Ravela Joseph who compiled a bibliography of original Christian writings in Telugu with the assistance of B. Suneel Bhanu under the aegis of the Board of Theological Education of the Senate of Serampore College included books by B. E. Devaraj entitled A Commentary on First Corinthians (మొదటి కొరింథీ పత్రిక వ్యాఖ్యానము), Good Friday (మoఛి శుక్రవారము), and Love's Servant (ప్రెమదాసు).

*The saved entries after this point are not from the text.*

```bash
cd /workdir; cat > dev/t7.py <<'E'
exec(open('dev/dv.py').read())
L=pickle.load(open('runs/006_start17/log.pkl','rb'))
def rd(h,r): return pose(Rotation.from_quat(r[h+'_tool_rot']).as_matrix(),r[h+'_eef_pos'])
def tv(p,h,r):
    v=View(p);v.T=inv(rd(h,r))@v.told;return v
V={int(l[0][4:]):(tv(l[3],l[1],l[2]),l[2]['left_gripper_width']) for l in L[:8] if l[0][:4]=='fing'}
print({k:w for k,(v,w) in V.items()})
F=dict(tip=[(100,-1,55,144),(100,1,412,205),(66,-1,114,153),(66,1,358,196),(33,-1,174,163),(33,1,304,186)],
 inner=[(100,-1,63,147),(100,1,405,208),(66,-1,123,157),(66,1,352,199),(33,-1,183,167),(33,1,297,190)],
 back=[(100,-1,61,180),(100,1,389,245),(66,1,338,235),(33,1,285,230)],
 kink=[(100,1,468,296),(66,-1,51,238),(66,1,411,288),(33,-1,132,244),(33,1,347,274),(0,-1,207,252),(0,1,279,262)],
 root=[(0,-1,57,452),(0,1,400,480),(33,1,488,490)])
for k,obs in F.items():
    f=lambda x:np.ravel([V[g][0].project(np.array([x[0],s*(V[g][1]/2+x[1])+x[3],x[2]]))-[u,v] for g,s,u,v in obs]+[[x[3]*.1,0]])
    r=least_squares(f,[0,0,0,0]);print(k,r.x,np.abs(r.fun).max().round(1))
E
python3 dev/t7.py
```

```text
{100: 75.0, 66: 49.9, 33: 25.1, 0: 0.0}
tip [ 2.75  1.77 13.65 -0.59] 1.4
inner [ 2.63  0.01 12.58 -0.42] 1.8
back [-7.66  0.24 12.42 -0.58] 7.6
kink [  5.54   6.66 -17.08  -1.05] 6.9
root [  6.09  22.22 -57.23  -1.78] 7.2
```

The Bible Society of India Andhra Pradesh Auxiliary released the New Testament in Lambadi on 25 October 1999 in the presence of G. Babu Rao, then Auxiliary Secretary, G. D. V. Prasad, Director - Translations of the Bible Society of India, Central Office, Bengaluru and B. K. Pramanik, its General Secretary.
Lazarus Lalsingh of Badao Banjara Phojer who put in efforts for bringing the New Testament in Lambadi recalled the earlier efforts of B. E. Devaraj in translating texts into Lambadi at the release in 1999.

==Contribution==
- Books in Telugu
  - 1949 - Religious Lessons
  - 1956 - Good Friday (మoఛి శుక్రవారము)
  - 1960 - Gospel of St. Mark in simplified Telugu
  - 1967 - Love's Servant (ప్రెమదాసు).
  - 1969 - History of the Church in India,
  - 1973 - A Commentary on First Corinthians (మొదటి కొరింథీ పత్రిక వ్యాఖ్యానము)
- Books in Lambadi (Translations)
  - 1963 - Gospel According to St. Mark
  - 1966 - Gospel According to St. Luke
- Books in Lambadi (Translations with Special Titles)
  - 1974 - Way of Hope, The Gospel According to St. Mark
  - 1975 - Way of Peace, The Gospel according to St. Luke
  - 1976 - Way of Life, The Gospel According to St. John

==History and studies==
Devaraj attended the local S.P.G. School in Nandyal and then graduated from the Noble College in Machilipatnam in 1920 where he took a B.A. He also studied for an M.A. at the Madras University in 1929, eventually became principal of a Training School in Nandyal.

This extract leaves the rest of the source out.